Seine Worte machten mich ruhiger. Er hatte Recht. Es ist vorbei. Kyle ist weg und ich war nicht alleine zu Hause, sondern im Park und lag in Alexanders Armen. Die Angst verflog allmählich und ich fühlte mich sicher und geborgen. Alex hielt mich weiter im Arm, bis ich mich vollkommen beruhigt hatte. Verstohlen wischte ich mir eine Träne aus dem Augenwinkel, ehe ich mich aus seiner Umarmung befreite. Alex sah noch immer besorgt aus.

„Es geht schon wieder", murmelte ich und lächelte ihn an.

Alex schüttelte den Kopf.

„Du solltest zur Polizei gehen. Zeig ihn an."

„Nein. Es ist ja nichts passiert. Außerdem ...", ich ließ den Rest des Satzes in der Luft hängen.

„Außerdem liebst du ihn noch, richtig?", beendete er.

Ich nickte schuldbewusst.

„Ich weiß selbst, dass das idiotisch ist, aber ... auch wenn es für ihn nur ein Spiel war, für mich war es echt. Und sosehr ich ihn gerne hassen würde, ich kann es einfach nicht", versuchte ich mich zu erklären.

Alex nickte mitfühlend. Dann hielt er inne, sah mich nachdenklich an und fragte:

„Moment, was soll das heißen: Für ihn war es nur ein Spiel?"

Ich seufzte. Verdammt! Wieso konnte ich nicht einfach meine Klappe halten? Ich wollte ihm doch nicht alles erzählen. Ich kannte ihn kaum. Aber genau das war der Punkt. Ich kannte ihn nicht. Ihm konnte ich die ganze Wahrheit sagen, ohne fürchten zu müssen, dass er loszog um irgendetwas Dummes zu machen.

„Er hat mich benutzt, um sich an meinem Vater zu rächen. Er war der Meinung, dass wenn er mir wehtut, er meinem Vater wehtun würde.
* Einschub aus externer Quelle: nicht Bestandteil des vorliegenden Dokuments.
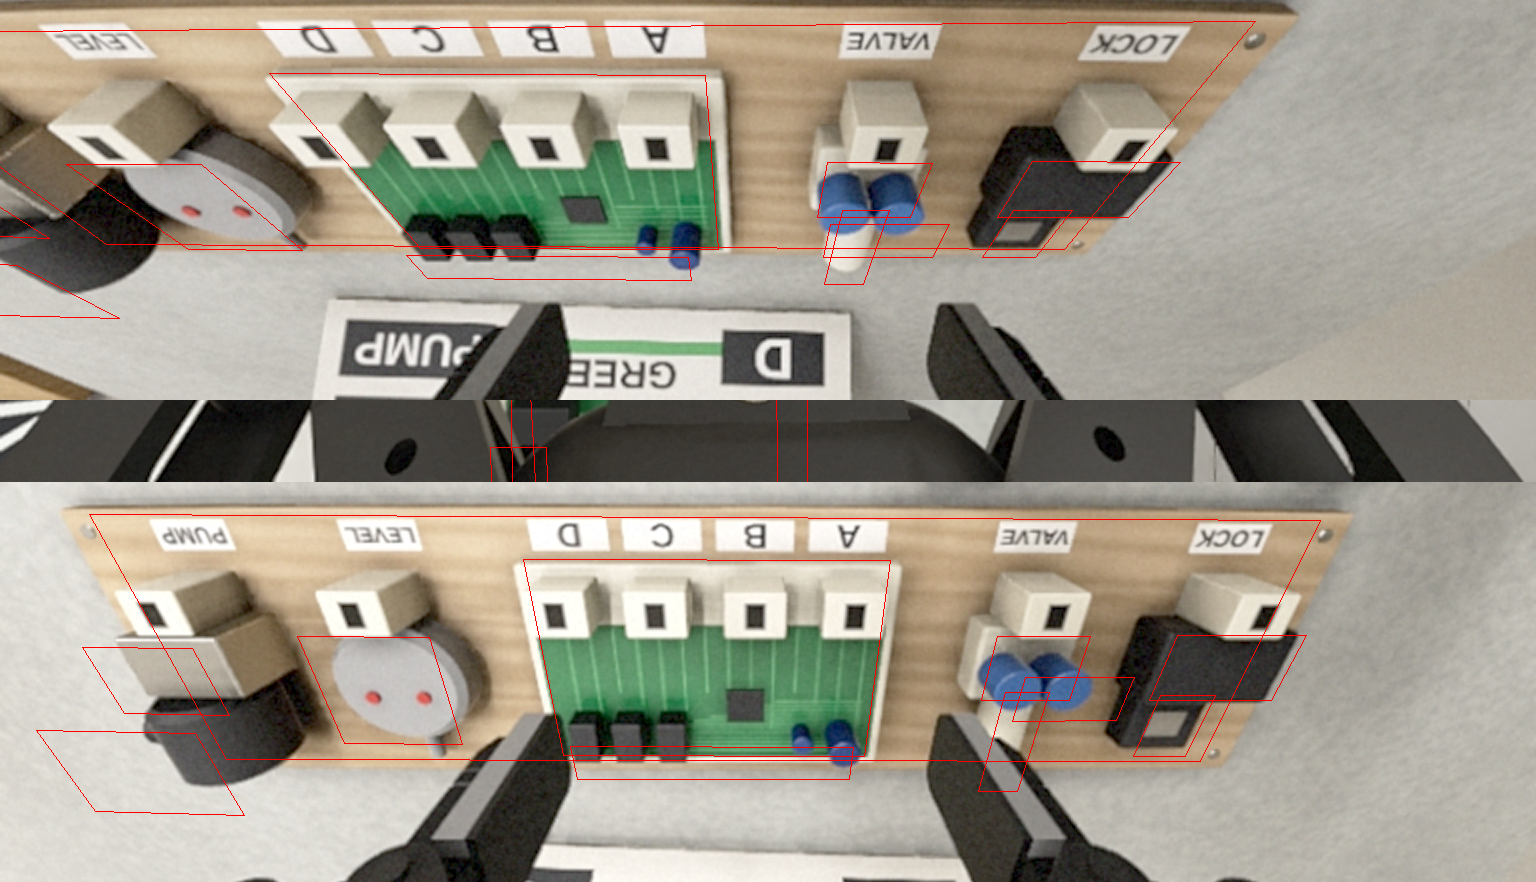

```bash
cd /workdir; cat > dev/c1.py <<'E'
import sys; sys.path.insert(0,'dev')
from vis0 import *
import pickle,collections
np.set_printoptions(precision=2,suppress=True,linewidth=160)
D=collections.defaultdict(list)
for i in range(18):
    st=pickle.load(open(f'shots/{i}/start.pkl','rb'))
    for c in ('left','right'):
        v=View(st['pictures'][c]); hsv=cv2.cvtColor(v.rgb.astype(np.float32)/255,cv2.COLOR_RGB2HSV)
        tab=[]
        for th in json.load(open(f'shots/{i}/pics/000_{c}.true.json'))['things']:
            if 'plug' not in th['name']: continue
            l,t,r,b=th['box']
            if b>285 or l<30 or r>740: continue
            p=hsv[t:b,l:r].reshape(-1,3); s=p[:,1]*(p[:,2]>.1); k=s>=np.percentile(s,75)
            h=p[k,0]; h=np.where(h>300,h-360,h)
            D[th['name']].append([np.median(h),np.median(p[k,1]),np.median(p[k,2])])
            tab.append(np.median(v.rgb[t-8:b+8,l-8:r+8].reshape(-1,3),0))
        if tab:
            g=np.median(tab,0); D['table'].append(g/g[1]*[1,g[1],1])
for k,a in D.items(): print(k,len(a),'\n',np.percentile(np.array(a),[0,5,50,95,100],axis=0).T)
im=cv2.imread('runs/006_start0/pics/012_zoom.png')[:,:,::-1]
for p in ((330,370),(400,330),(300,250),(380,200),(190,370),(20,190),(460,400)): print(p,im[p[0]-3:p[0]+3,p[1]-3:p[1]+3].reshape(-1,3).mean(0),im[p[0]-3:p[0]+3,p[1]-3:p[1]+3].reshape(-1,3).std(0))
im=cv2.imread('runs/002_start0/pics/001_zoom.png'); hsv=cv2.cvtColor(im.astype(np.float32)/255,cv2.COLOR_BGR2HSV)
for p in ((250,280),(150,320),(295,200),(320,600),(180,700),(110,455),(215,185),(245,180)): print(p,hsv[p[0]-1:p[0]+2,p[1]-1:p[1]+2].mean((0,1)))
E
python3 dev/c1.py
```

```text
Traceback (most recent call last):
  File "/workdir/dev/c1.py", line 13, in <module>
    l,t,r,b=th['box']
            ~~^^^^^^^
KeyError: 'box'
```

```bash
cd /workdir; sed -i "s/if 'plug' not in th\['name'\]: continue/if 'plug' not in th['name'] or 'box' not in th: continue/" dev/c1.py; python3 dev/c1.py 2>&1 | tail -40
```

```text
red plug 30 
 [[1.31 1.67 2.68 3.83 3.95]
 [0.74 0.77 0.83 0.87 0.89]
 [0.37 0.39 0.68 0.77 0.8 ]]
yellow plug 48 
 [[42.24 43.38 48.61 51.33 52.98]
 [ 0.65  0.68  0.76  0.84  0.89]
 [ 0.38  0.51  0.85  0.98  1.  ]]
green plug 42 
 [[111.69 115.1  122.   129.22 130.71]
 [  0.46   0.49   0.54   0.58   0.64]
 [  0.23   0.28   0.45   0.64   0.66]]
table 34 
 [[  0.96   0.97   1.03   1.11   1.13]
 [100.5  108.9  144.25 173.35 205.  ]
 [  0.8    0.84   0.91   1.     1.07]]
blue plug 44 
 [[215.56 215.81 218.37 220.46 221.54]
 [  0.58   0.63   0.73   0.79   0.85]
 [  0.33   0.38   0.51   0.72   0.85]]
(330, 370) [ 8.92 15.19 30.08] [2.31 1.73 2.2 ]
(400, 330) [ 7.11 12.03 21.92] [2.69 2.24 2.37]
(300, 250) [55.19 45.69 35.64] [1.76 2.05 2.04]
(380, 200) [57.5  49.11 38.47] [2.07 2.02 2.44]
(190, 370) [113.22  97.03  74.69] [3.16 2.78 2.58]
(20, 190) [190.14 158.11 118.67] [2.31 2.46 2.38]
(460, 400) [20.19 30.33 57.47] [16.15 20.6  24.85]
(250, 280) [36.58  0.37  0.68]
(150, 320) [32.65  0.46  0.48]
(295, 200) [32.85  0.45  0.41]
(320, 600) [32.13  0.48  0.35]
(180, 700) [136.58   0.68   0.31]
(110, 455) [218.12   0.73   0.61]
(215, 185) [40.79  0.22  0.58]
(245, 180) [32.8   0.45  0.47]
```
Das hätte auch funktioniert, wenn der momentan nicht die halbe Zeit betrunken wäre und die andere bei meiner Mutter im Krankenhaus."

Verwirrt sah Alex mich an.

„Okay, jetzt versteh ich gar nichts mehr."

Ich seufzte erneut, deutete auf eine Parkbank und fing an ihm die ganze verworrene Geschichte zu erzählen, während wir dasaßen und die Sonne langsam über den Horizont zog.